Wednesday, May 17, 2017

William Baumol and Equilibrium Imbalance

Among the more notable economists from the 20th century, William Baumol is at the top of the list. It's a shame Baumol didn't win a Nobel prize, and he will be greatly missed. In recent years, I've come to realize how the "cost disease" which bears his name, is important for my own "work path", as well. Could purposeful activity along the margins of general equilibrium, help to overcome economic stagnation?

Yet perhaps it is fitting, how Baumol's confidence in the present day economy, prevented him from dwelling too extensively on this "unsolvable" problem. He highlighted the intractable nature of the cost disease fifty years ago, in Macroeconomics of Unbalanced Growth: The Anatomy of Urban Crisis. Here, I'll borrow Dietrich Vollrath's version of a quote from Baumol's paper, as it neatly condenses some of what I wish to emphasize:
If productivity per man hour rises cumulatively in one sector relative to its rate of growth elsewhere in the economy, while wages rise commensurately in all areas, then relative costs in the nonprogressive sectors must inevitably rise, and these costs will rise cumulatively and without limit...Thus, the very progress of the technologically progressive sectors inevitably adds to the costs of the technologically unchanging sectors of the economy, unless somehow the labor markets in these areas can be sealed off and wages held absolutely constant, a most unlikely possibility.
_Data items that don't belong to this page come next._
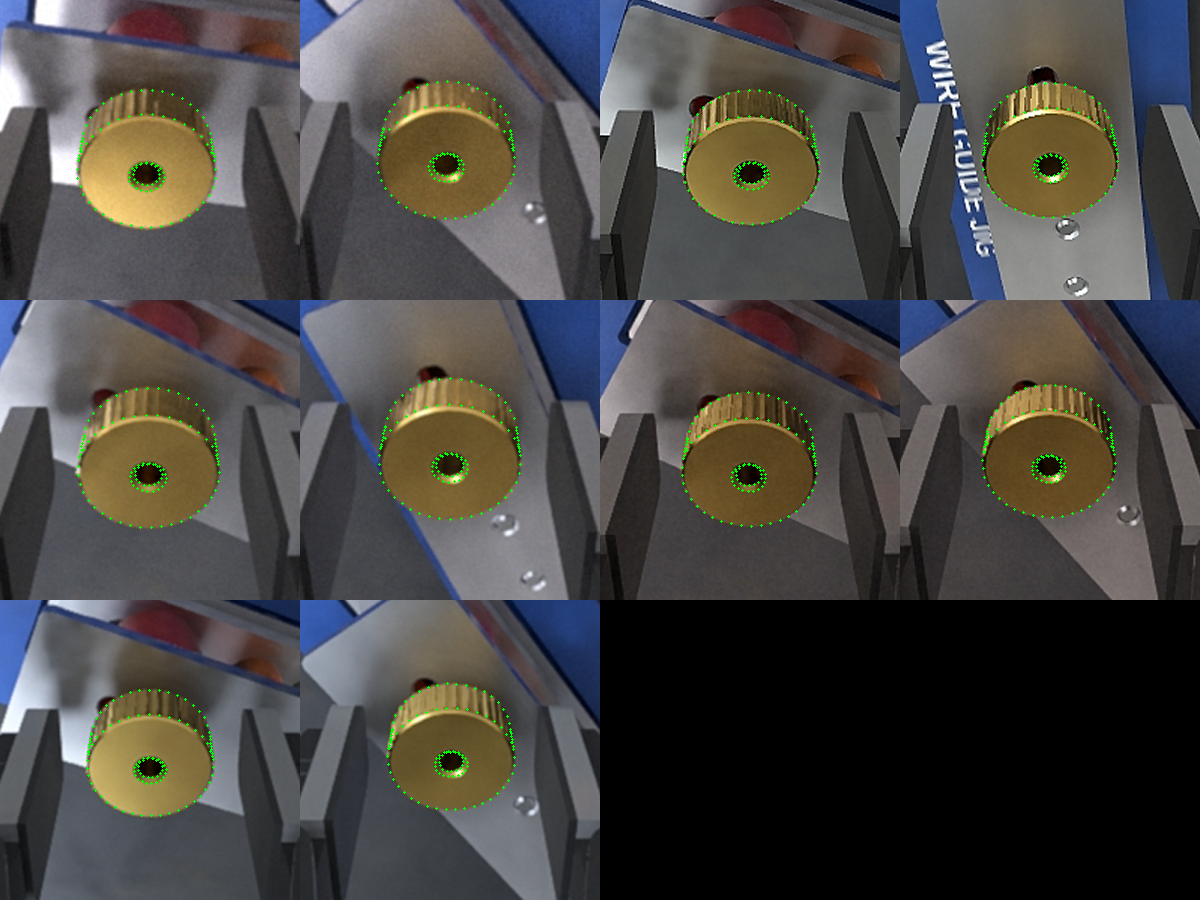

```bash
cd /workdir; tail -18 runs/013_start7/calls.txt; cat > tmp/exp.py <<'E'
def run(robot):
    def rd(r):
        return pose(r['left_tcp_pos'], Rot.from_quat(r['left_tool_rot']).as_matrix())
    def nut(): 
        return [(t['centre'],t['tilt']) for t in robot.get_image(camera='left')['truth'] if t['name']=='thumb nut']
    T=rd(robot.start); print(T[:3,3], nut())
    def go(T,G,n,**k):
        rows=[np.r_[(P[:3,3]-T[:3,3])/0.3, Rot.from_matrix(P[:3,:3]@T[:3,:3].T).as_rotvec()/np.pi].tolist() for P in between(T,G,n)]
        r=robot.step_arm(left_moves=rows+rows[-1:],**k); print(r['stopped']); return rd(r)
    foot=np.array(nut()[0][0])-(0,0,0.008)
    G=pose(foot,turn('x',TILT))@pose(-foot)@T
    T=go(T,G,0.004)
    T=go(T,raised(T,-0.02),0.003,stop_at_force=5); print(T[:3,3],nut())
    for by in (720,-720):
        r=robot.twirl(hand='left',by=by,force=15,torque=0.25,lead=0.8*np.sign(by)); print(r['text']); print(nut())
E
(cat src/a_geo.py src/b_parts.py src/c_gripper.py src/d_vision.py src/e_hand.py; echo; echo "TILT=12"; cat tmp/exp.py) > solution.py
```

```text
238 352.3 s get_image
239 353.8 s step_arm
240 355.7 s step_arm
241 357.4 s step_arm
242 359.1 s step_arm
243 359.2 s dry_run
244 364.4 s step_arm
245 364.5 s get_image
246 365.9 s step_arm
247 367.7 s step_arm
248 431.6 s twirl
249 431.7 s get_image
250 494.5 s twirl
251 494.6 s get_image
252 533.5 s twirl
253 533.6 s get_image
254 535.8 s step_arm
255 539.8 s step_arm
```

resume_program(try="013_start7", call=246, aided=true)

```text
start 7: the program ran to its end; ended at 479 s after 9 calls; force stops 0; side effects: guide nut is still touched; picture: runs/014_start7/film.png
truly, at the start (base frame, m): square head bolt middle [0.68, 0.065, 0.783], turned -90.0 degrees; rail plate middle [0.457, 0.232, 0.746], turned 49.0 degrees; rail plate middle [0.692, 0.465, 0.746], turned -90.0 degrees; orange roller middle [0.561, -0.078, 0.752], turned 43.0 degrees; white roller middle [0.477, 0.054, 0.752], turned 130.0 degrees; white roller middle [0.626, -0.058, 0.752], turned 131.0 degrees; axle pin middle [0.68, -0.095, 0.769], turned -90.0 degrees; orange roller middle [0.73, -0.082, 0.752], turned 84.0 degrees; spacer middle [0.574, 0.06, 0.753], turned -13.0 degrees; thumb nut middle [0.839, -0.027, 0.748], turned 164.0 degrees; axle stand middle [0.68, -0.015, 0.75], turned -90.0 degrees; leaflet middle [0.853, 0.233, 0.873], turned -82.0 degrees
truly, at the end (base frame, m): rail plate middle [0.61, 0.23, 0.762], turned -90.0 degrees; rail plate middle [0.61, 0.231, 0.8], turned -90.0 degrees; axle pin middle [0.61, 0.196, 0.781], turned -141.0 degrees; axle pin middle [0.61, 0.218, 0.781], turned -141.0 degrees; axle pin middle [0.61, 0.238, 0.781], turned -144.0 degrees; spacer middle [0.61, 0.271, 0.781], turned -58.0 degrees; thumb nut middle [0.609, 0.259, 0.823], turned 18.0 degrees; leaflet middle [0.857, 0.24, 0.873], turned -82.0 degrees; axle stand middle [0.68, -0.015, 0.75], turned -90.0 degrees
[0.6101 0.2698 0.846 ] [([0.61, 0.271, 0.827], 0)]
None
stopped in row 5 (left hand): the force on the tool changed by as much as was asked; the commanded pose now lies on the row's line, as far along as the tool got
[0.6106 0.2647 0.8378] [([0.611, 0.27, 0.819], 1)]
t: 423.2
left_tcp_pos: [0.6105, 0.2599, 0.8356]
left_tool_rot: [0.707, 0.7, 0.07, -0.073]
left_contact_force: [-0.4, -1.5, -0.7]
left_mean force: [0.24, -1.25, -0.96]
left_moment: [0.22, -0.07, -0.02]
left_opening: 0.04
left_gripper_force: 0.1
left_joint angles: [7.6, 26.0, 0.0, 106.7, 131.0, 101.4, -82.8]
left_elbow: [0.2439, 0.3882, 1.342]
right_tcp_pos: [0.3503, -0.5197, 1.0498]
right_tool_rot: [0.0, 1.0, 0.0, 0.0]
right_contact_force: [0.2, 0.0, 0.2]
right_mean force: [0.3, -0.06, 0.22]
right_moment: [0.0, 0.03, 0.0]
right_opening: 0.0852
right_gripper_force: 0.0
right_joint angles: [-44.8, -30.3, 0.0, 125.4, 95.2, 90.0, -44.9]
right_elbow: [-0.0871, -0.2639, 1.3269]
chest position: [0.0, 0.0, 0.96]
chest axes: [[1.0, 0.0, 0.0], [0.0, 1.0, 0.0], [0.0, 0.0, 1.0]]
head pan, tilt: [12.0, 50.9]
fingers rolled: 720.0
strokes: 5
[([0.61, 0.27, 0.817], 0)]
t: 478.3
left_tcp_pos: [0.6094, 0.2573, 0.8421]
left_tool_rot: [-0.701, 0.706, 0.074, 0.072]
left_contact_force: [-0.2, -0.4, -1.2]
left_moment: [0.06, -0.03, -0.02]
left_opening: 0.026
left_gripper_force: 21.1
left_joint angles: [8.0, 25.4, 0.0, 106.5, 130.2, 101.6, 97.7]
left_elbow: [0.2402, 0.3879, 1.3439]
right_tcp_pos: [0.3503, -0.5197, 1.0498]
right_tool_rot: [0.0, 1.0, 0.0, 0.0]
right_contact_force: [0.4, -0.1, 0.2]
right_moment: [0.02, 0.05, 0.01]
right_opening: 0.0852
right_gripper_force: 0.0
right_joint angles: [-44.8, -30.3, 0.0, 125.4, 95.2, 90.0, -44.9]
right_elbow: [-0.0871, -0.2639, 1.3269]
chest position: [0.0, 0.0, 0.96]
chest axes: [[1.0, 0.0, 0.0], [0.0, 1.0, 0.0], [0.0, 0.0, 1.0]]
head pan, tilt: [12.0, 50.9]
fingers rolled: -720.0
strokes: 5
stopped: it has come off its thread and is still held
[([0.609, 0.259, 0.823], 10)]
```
We then see that costs in many sectors of the economy will rise relentlessly, and do so for reasons that are for all practical purposes beyond the control of those involved...If their relative outputs are maintained, an ever increasingly proportion of the labor force must be channeled into these activities and the rate of growth must be slowed correspondingly.
First, it's probably a good idea to note some variations in language use. Baumol refers to services (which include time as final product) as nonprogressive sectors, versus the labour included in tradable sectors as progressive sectors. Recall that Adam Smith, for instance, simply referred to the labour output of services (with no tangible product) as unproductive labour, as opposed to the productive labour of tradable product. However, common designations in these discussions, tend to focus on tradable sector versus non tradable sector outcomes, rather than emphasizing aspects of labour such as quantity or purpose. Regarding tradable and non tradable sector activity in this context, Dietrich Vollrath noted in (the above linked) "Understanding the Cost Disease of Services", the Balassa/Samuelson effect, where he writes:
For my money, the biggest insight Baumol had was to notice the differential in how labor matters to production in goods and services. The subsequent logic, by itself, is not a major breakthrough. The Balassa/Samuelson effect - developed by those authors in articles published in 1964 - is the same idea. They distinguish between tradable and non-tradable goods, rather than goods and services per se, and they are thinking about a cross-sectional comparison of countries, rather than one country in time, but the outcome is identical. Countries that are very productive in tradable goods will tend to have high aggregate price levels (an empirical regularity known as the "Penn effect"), as that productivity drives up costs in their non tradable sectors.
Vollrath added that labels matter, because after all, Baumol's cost disease is a result of incredible affluence. He reasons that given this reality, affluence as such doesn't need a "cure". So far as labels are concerned, it also helps to distinguish the aspects of non tradable sector activity which are more closely correlated with time based product. To this end, I've included primary and secondary market categories, by which to further distinguish labour functions in their wealth creation roles. Among the reasons this distinction helps me, is that real estate as a "nonproductive" feature, occurs for different reasons and includes different sets of dynamics, than the time based productivity issues of healthcare and education.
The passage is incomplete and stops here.